On Effectiveness of the Adversarial Attacks on the Computer Systems of Biomedical Images Classification

The problems of vulnerability of the computer systems of biomedical images classification to adversarial attacks on are investigated. The aim of the work is to study the effectiveness of the impact of various models of adversarial attacks on biomedical images and the values of control parameters of algorithms for generating their attacking versions. The effectiveness of attacks prepared using the projected gradient descent algorithm (PGD), Deep Fool (DF) algorithm and Carlini-Wagner algorithm (CW) is investigated. Experimental studies were carried out on the example of solving typical problems of medical images classification using deep neural networks VGG16, EfficientNetB2, DenseNet121, Xception, ResNet50 as well as data containing chest X-rays images and brain MRI-scan images. Our findings in this work are as follows. Deep models were very susceptible to adversarial attacks, which led to decrease of the accuracy classification of the models for all datasets. Prior to the use of adversarial methods, we achieved a classification accuracy of 93.6% for brain MRI and 99.1% for chest X-rays.
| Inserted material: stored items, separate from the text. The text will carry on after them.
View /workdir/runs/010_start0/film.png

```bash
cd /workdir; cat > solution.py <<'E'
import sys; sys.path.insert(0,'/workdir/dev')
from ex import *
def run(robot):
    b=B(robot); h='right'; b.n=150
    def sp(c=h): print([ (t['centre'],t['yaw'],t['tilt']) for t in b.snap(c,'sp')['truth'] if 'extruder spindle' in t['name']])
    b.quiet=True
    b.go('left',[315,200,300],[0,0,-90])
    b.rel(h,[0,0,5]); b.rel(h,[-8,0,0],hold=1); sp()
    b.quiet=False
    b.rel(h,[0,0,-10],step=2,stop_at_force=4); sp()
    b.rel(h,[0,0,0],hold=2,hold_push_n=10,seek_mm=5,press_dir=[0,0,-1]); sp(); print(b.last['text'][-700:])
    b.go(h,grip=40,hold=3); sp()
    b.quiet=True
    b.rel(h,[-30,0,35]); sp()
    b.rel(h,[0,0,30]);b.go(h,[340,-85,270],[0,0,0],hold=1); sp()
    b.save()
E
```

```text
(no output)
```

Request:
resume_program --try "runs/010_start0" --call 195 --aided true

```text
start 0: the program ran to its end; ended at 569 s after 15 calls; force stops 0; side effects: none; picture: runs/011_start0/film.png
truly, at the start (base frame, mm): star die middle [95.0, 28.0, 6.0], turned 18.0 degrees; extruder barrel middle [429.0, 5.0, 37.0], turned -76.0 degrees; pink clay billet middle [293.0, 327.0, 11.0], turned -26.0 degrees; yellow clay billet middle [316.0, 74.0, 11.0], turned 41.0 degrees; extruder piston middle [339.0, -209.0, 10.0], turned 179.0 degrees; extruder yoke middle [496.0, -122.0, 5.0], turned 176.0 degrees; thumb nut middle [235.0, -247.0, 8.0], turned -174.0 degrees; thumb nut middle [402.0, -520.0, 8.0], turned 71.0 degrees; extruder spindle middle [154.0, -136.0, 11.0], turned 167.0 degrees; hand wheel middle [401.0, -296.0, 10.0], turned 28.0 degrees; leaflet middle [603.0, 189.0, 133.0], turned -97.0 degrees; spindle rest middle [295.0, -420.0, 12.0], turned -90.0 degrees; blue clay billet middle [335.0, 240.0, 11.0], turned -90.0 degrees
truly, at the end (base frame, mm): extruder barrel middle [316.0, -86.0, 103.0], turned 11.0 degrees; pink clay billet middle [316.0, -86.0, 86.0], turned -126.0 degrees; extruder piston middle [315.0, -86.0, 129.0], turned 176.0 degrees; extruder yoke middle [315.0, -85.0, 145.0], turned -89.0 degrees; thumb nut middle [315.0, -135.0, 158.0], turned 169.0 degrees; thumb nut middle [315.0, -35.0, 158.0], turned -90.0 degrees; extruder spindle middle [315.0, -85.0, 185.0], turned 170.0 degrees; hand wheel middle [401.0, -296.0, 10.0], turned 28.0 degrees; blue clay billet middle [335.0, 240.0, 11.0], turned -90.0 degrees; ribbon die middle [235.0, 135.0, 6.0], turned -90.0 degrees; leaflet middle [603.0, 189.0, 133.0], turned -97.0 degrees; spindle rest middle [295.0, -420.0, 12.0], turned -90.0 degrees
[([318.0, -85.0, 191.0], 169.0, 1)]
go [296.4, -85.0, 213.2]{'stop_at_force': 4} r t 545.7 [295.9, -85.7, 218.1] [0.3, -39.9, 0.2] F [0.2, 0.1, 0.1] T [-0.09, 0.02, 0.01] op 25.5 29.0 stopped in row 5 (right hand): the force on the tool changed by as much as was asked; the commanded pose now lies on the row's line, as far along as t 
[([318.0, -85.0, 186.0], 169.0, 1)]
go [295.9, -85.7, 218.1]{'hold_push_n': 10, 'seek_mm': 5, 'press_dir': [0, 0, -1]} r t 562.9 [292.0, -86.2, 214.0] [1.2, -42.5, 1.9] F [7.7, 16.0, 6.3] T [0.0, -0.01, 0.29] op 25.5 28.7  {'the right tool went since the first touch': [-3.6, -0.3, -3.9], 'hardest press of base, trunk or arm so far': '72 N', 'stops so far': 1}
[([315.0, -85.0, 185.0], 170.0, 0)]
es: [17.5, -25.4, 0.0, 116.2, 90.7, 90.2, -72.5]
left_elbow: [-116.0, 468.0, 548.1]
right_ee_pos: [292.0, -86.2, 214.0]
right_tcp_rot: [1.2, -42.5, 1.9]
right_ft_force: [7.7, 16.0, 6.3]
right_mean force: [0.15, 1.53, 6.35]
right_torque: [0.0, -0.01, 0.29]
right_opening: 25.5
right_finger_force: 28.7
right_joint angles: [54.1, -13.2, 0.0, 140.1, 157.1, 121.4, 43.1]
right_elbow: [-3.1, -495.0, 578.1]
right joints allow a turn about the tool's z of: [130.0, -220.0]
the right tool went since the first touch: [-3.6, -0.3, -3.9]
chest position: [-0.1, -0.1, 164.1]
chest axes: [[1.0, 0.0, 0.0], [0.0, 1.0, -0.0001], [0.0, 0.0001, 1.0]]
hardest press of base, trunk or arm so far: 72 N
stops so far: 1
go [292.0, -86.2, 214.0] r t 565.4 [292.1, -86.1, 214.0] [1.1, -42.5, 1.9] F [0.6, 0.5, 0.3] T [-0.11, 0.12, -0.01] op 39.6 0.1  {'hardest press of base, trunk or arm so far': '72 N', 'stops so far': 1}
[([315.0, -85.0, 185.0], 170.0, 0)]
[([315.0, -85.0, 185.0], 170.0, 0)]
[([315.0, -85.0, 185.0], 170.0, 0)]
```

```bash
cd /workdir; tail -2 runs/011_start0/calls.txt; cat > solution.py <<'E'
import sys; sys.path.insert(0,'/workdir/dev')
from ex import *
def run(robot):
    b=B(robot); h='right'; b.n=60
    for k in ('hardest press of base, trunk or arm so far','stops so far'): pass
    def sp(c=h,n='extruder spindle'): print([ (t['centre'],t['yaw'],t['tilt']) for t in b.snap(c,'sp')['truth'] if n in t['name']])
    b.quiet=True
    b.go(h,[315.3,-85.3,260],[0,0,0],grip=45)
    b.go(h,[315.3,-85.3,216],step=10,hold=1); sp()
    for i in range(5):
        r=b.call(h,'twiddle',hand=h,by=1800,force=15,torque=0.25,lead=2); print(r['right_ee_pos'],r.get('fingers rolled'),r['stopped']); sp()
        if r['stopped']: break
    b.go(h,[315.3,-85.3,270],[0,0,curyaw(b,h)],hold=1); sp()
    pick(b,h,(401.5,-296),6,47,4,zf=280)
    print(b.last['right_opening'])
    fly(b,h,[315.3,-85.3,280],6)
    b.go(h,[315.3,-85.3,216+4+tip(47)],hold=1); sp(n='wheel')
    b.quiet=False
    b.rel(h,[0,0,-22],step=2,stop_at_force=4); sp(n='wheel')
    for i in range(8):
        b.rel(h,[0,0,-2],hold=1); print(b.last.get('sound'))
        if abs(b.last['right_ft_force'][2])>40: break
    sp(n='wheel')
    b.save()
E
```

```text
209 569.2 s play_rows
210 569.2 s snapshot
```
During the DF attack the accuracy of the VGG16 model showed a maximum absolute decrease of 49.8% for MRI-scans, and 57.3% for chest X-rays images. The gradient descent (PGD) algorithm with the same values of malicious image disturbances is less effective than the DF and the CW adversarial attacks. VGG16 deep model is more effective in accuracy classification on considered datasets and most vulnerable to adversarial attacks among other deep models. We hope that these results would be useful to design more robust and secure medical deep learning systems.